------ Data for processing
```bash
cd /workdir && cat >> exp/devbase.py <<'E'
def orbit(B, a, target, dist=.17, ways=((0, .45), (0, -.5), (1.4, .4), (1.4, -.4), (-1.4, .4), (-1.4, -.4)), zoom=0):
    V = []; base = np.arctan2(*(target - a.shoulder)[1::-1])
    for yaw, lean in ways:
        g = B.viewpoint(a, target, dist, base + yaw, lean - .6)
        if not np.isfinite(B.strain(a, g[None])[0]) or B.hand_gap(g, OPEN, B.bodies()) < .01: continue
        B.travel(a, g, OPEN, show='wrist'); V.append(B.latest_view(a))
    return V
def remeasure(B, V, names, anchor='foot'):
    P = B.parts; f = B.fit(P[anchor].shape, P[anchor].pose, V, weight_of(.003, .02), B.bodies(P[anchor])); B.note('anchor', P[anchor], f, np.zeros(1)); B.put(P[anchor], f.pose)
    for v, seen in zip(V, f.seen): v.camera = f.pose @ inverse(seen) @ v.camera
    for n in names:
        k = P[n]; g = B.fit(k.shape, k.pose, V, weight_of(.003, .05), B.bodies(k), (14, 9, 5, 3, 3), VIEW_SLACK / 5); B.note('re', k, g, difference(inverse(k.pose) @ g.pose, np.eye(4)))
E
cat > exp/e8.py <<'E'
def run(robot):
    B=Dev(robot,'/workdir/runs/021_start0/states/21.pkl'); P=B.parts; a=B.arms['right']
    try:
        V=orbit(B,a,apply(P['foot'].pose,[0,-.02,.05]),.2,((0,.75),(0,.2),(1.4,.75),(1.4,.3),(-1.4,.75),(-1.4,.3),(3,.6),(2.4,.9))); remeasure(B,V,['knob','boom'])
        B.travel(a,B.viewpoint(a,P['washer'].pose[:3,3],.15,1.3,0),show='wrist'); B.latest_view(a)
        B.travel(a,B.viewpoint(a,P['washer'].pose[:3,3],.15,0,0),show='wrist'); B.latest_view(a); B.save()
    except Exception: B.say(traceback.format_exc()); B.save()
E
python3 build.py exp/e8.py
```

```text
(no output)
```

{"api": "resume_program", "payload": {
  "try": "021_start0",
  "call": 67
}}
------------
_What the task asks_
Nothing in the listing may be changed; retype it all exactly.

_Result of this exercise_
```bash
cd /workdir && cat >> exp/devbase.py <<'E'
def orbit(B, a, target, dist=.17, ways=((0, .45), (0, -.5), (1.4, .4), (1.4, -.4), (-1.4, .4), (-1.4, -.4)), zoom=0):
    V = []; base = np.arctan2(*(target - a.shoulder)[1::-1])
    for yaw, lean in ways:
        g = B.viewpoint(a, target, dist, base + yaw, lean - .6)
        if not np.isfinite(B.strain(a, g[None])[0]) or B.hand_gap(g, OPEN, B.bodies()) < .01: continue
        B.travel(a, g, OPEN, show='wrist'); V.append(B.latest_view(a))
    return V
def remeasure(B, V, names, anchor='foot'):
    P = B.parts; f = B.fit(P[anchor].shape, P[anchor].pose, V, weight_of(.003, .02), B.bodies(P[anchor])); B.note('anchor', P[anchor], f, np.zeros(1)); B.put(P[anchor], f.pose)
    for v, seen in zip(V, f.seen): v.camera = f.pose @ inverse(seen) @ v.camera
    for n in names:
        k = P[n]; g = B.fit(k.shape, k.pose, V, weight_of(.003, .05), B.bodies(k), (14, 9, 5, 3, 3), VIEW_SLACK / 5); B.note('re', k, g, difference(inverse(k.pose) @ g.pose, np.eye(4)))
E
cat > exp/e8.py <<'E'
def run(robot):
    B=Dev(robot,'/workdir/runs/021_start0/states/21.pkl'); P=B.parts; a=B.arms['right']
    try:
        V=orbit(B,a,apply(P['foot'].pose,[0,-.02,.05]),.2,((0,.75),(0,.2),(1.4,.75),(1.4,.3),(-1.4,.75),(-1.4,.3),(3,.6),(2.4,.9))); remeasure(B,V,['knob','boom'])
        B.travel(a,B.viewpoint(a,P['washer'].pose[:3,3],.15,1.3,0),show='wrist'); B.latest_view(a)
        B.travel(a,B.viewpoint(a,P['washer'].pose[:3,3],.15,0,0),show='wrist'); B.latest_view(a); B.save()
    except Exception: B.say(traceback.format_exc()); B.save()
E
python3 build.py exp/e8.py
```

```text
(no output)
```

{"api": "resume_program", "payload": {
  "try": "021_start0",
  "call": 67
}}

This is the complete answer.